Asda has come under new ownership from 2021 after former owner Walmart agreed the £6.8bn sale of the business to the co-founders and co-chief executives of EG Group, Mohsin and Zuber Issa, and investment vehicle TDR Capital in October 2020. The acquisition was greenlit by the CMA in June 2021 following an 8-month investigation into potential competition concerns.

The billionaire Issa brothers and TDR Capital have taken a majority ownership stake in Asda, with Walmart retaining an equity investment and a seat on the board as part of an “ongoing commercial relationship”. EG Group will now buy Asda’s petrol forecourt business in a separate £750m deal following the completion of the supermarket acqusition. The sale of 27 petrol stations by EG Group to lessen competition concerns was a condition of the merger. 

Now that the deal has gone through, the Issa brothers plan to plough £1bn into Asda during the first three years of ownership, with a focus on lowering prices and shoring up its supply chain.

The grocer has been overhauling its product range and upping investment in pricing in a bid to claw back sales from the discounters. It is also focusing on remodelling its big stores, driving up customer service standards and is continuing to invest in online to improve the profitability of the business which has been coming under pressure.

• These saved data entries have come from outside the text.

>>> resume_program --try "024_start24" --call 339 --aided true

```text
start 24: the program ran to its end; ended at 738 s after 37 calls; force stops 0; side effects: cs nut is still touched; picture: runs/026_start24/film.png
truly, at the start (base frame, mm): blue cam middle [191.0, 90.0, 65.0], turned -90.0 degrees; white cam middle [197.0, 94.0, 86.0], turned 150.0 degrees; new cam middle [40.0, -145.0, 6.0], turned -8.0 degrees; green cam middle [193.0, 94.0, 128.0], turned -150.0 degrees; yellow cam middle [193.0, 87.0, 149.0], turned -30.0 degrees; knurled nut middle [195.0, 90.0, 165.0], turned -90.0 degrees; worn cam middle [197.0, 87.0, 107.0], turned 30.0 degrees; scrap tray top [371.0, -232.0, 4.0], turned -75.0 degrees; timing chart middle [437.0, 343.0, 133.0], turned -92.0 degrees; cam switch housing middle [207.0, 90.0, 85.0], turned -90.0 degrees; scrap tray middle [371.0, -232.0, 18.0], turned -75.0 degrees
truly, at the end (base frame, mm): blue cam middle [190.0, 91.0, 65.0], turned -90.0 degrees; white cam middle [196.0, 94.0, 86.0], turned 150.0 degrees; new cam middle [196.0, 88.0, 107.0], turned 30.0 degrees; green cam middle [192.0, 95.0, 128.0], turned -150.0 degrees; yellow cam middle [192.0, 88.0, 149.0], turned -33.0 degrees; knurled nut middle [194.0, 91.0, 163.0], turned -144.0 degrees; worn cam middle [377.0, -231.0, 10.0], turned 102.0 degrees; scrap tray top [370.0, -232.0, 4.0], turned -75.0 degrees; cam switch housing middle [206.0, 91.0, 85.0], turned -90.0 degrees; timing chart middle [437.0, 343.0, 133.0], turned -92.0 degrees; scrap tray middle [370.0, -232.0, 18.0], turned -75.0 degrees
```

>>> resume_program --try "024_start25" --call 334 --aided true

After a challenging year in 2019, when like-for-likes dipped 0.8%, Asda has reported solid like-for-like growth during the 2020 financial year. Driven by consumers stocking up during the coronavirus crisis, the retailer posted a 3.5% uplift in like-for-like sales in Q1 2020, followed by 3.8% LFL growth in Q2 as online demand soared. Q3 like-for-likes rose 2.7% as demand for “key Christmas products” was brought forward, while like-for-like growth strengthened to 5.1% in the all-important final quarter as customers traded up to treat themselves over Christmas.